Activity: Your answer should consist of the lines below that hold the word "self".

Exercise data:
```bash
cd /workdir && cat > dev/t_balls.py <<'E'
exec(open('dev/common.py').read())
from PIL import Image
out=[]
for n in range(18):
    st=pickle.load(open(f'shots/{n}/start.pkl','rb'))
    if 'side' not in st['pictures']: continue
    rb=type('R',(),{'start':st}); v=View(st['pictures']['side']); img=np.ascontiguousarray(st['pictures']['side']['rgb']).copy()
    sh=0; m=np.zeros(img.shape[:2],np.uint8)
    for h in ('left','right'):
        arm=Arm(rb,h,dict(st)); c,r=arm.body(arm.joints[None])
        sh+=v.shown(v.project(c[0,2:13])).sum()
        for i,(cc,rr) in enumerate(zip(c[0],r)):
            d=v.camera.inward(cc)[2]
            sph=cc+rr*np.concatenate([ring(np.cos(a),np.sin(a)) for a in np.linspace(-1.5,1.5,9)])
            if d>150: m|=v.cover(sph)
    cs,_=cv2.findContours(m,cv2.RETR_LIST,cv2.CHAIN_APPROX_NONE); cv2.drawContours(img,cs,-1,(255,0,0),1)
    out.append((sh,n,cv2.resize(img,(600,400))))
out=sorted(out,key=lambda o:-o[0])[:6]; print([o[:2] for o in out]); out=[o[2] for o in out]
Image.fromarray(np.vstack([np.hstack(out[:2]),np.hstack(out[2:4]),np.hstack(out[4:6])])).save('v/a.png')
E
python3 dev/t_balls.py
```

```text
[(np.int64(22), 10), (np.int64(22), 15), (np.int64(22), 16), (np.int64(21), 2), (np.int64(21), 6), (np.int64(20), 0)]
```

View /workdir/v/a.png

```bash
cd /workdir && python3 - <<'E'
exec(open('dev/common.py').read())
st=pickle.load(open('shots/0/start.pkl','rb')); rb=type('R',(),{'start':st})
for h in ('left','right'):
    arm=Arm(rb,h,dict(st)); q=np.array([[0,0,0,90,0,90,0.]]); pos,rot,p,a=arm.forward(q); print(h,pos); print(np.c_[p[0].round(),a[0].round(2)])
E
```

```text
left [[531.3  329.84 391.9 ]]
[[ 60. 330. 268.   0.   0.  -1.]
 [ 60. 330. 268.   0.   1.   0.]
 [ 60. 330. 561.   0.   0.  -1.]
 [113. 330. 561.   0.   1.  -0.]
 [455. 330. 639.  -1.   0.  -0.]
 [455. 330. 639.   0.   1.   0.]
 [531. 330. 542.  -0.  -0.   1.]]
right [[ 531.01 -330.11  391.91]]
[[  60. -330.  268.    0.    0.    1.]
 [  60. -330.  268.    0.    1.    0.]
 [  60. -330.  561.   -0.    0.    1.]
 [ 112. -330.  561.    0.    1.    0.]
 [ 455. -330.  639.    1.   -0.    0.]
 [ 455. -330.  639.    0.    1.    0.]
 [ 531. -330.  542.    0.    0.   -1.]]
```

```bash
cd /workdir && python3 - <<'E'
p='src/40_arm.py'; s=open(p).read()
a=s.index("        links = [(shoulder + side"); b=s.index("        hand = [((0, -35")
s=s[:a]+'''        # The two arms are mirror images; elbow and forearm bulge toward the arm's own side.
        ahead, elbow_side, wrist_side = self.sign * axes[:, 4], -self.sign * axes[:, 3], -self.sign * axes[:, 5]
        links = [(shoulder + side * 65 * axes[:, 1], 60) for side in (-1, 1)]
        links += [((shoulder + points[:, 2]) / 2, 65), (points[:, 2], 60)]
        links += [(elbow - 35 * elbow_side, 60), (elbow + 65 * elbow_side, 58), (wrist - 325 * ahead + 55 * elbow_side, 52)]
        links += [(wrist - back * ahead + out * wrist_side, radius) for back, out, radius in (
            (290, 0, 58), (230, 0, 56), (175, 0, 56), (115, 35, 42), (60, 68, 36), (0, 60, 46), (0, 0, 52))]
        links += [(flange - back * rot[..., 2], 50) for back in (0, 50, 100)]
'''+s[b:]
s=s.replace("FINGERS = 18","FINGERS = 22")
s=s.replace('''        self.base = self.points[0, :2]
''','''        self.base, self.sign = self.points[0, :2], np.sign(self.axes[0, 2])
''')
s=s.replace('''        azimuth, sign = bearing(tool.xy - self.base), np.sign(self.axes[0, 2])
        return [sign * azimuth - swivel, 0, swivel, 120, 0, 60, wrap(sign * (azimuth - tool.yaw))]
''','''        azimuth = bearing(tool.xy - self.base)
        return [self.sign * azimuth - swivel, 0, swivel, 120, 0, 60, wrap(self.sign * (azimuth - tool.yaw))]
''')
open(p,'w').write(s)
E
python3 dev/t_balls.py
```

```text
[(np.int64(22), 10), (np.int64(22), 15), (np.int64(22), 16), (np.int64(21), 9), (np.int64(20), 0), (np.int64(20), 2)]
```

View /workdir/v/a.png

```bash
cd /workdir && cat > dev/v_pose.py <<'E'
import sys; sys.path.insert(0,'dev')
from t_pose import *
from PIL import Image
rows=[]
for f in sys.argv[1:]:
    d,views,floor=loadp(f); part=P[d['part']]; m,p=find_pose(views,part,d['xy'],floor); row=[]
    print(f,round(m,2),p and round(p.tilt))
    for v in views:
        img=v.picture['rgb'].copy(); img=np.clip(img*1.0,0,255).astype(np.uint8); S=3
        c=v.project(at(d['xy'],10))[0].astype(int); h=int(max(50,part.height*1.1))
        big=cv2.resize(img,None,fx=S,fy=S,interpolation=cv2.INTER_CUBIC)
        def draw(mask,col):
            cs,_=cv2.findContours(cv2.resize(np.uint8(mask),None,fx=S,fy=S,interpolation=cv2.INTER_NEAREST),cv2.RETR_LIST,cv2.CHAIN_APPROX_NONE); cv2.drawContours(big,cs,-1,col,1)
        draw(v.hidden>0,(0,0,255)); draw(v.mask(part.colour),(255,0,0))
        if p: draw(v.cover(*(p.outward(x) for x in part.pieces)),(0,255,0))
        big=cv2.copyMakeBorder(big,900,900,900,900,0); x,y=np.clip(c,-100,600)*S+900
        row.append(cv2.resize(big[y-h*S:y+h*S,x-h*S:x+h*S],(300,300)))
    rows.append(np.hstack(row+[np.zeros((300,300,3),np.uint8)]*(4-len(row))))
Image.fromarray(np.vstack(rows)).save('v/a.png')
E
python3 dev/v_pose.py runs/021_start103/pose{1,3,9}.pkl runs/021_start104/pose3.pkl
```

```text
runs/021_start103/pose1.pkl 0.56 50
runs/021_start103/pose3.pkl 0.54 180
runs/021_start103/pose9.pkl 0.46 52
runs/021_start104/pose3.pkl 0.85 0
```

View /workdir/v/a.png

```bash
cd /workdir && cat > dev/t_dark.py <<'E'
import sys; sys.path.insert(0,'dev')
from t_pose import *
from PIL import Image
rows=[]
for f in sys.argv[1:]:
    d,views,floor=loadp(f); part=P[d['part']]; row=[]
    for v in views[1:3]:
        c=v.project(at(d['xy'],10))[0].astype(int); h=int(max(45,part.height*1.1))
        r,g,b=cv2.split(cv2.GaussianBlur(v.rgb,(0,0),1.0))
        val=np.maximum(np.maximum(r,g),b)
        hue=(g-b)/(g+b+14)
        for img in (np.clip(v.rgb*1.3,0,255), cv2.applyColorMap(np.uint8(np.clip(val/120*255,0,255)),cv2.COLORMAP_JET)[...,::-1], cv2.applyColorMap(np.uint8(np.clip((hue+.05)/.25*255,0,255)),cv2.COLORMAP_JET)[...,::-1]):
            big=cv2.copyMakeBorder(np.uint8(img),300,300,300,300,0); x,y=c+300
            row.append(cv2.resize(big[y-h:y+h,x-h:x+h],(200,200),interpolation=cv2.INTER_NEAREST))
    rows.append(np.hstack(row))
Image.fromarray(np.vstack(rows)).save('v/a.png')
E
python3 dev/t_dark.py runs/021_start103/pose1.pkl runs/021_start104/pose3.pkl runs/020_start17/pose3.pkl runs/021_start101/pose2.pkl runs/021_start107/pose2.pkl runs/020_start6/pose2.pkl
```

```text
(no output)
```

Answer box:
        ahead, elbow_side, wrist_side = self.sign * axes[:, 4], -self.sign * axes[:, 3], -self.sign * axes[:, 5]
s=s.replace('''        self.base = self.points[0, :2]
''','''        self.base, self.sign = self.points[0, :2], np.sign(self.axes[0, 2])
s=s.replace('''        azimuth, sign = bearing(tool.xy - self.base), np.sign(self.axes[0, 2])
''','''        azimuth = bearing(tool.xy - self.base)
        return [self.sign * azimuth - swivel, 0, swivel, 120, 0, 60, wrap(self.sign * (azimuth - tool.yaw))]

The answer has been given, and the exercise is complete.